The Pitfalls of a Cookie – Part 2
As the sophistication of servers and client-side scripting has grown (exponentially), the information a cookie can track has become almost limited. Rather than a short essay, there is no realistic limit to the data a server can store.
Privacy concerns are at the forefront of the debate surrounding cookies. Since they can track users’ browsing habits, cookies can be used to compile long-term records of individuals’ browsing histories, raising significant privacy issues.
In recent years, GDPR and similar legislation has meant that this tracking demanded that website owners must seek consent before hacking a user’s behaviour. However, the debates about internet privacy and the ethics of data collection have not gone away.
Security is another concern. Cookies can be exploited for malicious purposes; session hijacking can still happen and third-party cookies can still be used for cross-site scripting attacks. These vulnerabilities can compromise user security, making it crucial for both users and developers to manage cookies carefully.
First-Party vs. Third-Party Cookies: A Distinct Difference
Understanding the distinction between first and third-party cookies is key to navigating the complexities of online privacy and security. First-party cookies are created and placed by the website you are visiting directly. These cookies are generally considered safer and are often used to enhance user experience by remembering login details, language preferences, and other personalisation settings.

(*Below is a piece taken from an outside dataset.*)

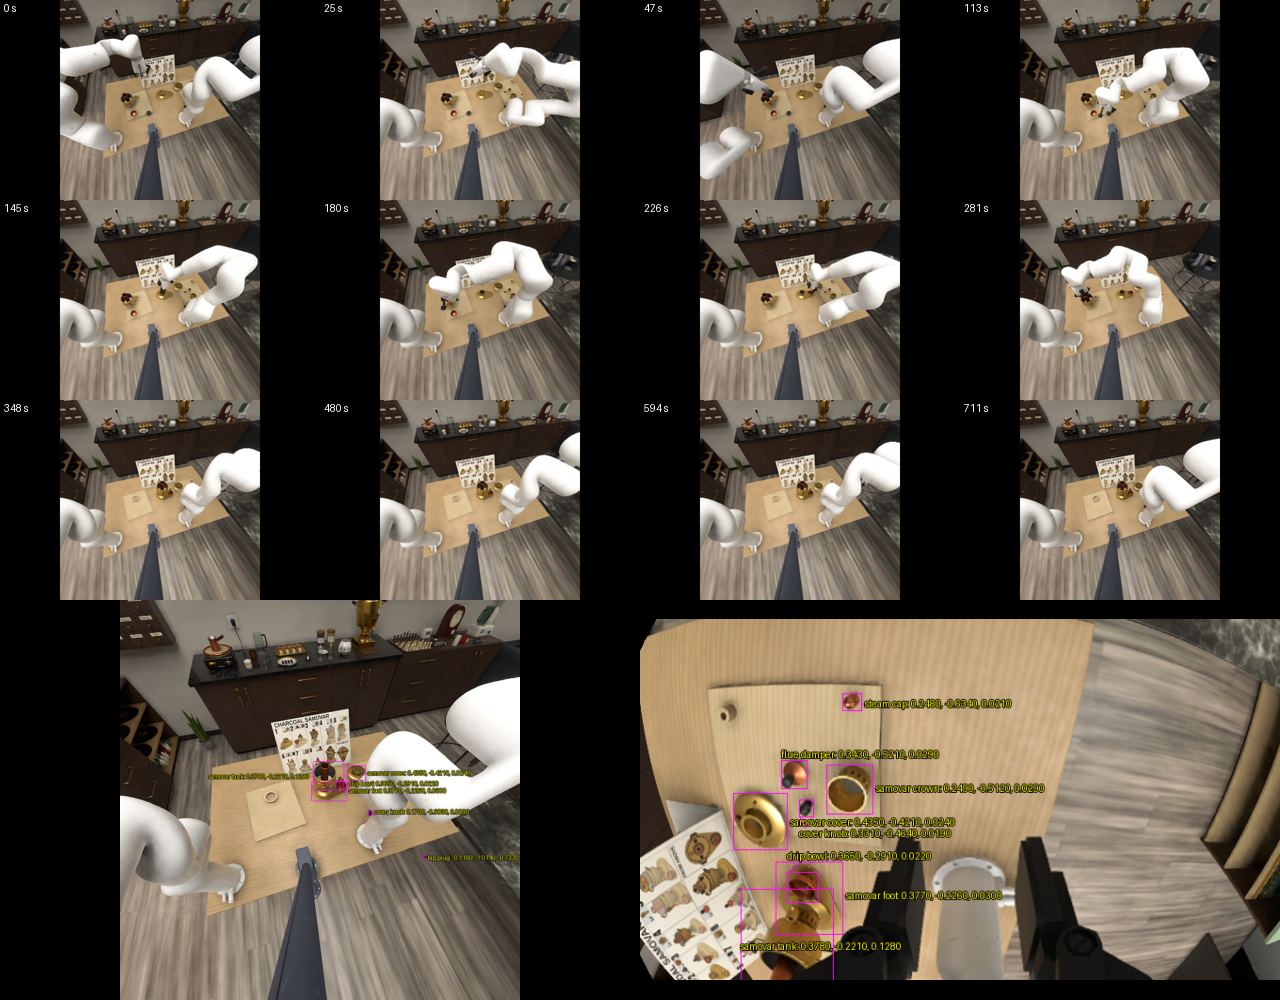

In contrast, third-party cookies are created by domains other than the one you are visiting directly, often through third-party advertisements or widgets embedded in the website. These cookies are primarily used for cross-site tracking, retargeting and ad-serving purposes.
Third-party cookies are the focal point of privacy concerns.
Conclusion
Cookies, from their inception to their current use, play a critical role in the functionality of the web.
They enhance user experience by making web browsing more efficient and personalised. However, the use of cookies, especially third-party ones, has raised significant privacy and security concerns.
The distinction between first and third-party cookies is crucial in understanding the broader implications of cookie use on privacy and internet security. As the digital landscape evolves, so too does the conversation around cookies, privacy, and the ethical use of personal data.